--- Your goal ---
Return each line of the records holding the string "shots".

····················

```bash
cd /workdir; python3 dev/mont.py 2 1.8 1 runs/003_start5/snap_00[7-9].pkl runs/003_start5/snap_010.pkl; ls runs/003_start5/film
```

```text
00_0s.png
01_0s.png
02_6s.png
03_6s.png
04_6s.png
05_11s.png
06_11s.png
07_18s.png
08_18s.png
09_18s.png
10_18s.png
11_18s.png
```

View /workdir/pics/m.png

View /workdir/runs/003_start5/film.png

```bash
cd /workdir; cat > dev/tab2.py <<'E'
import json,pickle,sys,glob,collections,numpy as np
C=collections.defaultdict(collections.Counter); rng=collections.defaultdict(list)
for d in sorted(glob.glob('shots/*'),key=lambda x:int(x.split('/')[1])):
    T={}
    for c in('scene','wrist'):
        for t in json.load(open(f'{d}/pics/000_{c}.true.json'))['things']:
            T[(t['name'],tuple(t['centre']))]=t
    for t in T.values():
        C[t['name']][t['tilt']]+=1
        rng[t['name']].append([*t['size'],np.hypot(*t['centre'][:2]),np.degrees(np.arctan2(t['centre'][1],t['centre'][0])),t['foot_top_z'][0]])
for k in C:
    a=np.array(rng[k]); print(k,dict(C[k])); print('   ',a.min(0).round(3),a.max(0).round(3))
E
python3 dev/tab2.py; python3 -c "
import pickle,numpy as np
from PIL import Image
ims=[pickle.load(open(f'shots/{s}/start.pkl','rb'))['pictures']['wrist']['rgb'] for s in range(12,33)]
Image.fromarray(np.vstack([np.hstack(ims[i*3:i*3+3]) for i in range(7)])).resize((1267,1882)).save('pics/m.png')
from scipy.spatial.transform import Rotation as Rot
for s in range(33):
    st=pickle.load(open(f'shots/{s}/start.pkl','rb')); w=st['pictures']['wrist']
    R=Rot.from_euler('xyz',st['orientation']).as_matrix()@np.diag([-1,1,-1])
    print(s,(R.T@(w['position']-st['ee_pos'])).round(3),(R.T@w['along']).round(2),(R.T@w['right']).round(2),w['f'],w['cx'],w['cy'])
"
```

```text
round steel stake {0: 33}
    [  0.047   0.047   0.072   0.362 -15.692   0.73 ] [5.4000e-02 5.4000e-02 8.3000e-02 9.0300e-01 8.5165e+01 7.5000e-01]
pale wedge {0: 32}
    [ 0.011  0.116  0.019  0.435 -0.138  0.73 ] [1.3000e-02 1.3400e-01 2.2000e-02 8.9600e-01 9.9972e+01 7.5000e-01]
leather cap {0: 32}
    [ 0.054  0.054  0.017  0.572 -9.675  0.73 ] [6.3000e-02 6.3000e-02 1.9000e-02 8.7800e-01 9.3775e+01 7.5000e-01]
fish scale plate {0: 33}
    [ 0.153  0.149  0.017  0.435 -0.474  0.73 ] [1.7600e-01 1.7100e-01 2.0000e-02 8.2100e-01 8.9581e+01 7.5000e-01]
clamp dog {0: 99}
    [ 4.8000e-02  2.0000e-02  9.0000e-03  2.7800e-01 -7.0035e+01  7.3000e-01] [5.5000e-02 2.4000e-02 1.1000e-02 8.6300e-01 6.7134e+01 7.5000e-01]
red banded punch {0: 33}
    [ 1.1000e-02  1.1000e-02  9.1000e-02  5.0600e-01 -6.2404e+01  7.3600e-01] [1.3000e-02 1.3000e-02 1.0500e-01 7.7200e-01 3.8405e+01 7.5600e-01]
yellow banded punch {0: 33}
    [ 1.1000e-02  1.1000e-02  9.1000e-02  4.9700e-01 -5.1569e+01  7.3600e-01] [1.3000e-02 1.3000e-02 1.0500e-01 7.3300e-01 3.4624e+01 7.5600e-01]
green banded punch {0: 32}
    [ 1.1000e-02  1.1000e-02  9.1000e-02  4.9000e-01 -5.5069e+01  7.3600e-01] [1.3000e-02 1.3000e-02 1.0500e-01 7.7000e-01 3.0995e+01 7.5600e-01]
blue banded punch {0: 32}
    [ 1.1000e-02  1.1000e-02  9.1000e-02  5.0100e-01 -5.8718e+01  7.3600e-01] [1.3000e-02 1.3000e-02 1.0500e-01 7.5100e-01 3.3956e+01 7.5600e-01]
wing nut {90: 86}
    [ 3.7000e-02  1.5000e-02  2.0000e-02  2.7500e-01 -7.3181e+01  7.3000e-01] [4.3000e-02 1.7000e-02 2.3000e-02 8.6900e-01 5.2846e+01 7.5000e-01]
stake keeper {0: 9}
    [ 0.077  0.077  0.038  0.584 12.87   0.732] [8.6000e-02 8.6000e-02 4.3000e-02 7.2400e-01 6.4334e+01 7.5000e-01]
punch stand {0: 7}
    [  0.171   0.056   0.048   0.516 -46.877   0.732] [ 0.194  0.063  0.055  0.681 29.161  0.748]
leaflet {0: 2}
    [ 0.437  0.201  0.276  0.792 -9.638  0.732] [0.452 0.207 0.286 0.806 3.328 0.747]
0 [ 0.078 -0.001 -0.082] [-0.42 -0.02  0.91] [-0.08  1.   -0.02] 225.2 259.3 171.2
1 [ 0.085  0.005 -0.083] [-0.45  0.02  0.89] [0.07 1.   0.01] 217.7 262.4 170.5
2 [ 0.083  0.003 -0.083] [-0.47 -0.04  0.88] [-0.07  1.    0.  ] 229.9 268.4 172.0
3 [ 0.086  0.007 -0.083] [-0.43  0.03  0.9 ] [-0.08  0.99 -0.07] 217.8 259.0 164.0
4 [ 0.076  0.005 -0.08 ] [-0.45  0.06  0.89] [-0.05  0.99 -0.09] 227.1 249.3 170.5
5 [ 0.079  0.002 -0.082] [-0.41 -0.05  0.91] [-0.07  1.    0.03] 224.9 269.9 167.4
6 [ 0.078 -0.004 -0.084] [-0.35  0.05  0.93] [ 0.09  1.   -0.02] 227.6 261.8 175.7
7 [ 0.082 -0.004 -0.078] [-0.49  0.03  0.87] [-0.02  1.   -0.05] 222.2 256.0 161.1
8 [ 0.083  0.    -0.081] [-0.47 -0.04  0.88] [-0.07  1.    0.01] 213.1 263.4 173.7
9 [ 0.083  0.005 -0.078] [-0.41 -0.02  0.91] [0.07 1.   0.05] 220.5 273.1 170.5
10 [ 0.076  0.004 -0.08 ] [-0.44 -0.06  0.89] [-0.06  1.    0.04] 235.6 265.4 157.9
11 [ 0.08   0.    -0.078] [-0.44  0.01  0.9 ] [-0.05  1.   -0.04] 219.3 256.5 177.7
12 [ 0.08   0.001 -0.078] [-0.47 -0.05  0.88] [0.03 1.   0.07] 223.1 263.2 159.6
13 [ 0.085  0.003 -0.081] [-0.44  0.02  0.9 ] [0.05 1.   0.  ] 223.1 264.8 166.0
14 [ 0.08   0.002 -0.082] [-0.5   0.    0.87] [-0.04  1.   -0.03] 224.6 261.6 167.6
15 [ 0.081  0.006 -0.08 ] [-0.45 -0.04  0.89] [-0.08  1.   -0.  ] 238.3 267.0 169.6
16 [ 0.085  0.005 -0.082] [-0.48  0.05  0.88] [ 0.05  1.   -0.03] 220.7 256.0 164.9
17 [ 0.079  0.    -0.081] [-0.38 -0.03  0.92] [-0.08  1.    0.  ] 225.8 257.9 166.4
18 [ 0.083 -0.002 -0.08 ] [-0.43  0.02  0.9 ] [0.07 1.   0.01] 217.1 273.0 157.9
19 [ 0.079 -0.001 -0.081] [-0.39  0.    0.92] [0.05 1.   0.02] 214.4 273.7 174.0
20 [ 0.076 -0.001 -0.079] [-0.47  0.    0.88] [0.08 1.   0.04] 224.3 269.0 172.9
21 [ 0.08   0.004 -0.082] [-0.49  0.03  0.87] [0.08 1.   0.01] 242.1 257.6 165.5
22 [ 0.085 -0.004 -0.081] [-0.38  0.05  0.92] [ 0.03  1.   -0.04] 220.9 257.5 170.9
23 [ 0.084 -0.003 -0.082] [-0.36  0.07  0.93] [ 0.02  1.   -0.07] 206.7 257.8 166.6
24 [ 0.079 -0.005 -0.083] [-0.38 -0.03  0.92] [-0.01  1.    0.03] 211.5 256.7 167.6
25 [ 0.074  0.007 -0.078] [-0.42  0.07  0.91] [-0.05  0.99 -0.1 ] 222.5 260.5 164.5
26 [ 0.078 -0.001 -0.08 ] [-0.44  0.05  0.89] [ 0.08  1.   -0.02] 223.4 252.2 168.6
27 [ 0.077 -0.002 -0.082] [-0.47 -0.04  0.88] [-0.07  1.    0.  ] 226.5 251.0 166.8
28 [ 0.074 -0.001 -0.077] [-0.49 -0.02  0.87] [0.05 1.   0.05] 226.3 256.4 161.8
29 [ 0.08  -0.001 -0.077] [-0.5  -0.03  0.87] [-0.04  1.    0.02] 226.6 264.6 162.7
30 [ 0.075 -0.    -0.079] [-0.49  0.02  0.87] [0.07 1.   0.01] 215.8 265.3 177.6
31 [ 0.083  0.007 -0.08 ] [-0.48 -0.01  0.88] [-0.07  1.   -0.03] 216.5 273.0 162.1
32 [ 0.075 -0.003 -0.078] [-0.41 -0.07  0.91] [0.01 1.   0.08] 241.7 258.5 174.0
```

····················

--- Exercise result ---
for d in sorted(glob.glob('shots/*'),key=lambda x:int(x.split('/')[1])):
ims=[pickle.load(open(f'shots/{s}/start.pkl','rb'))['pictures']['wrist']['rgb'] for s in range(12,33)]
    st=pickle.load(open(f'shots/{s}/start.pkl','rb')); w=st['pictures']['wrist']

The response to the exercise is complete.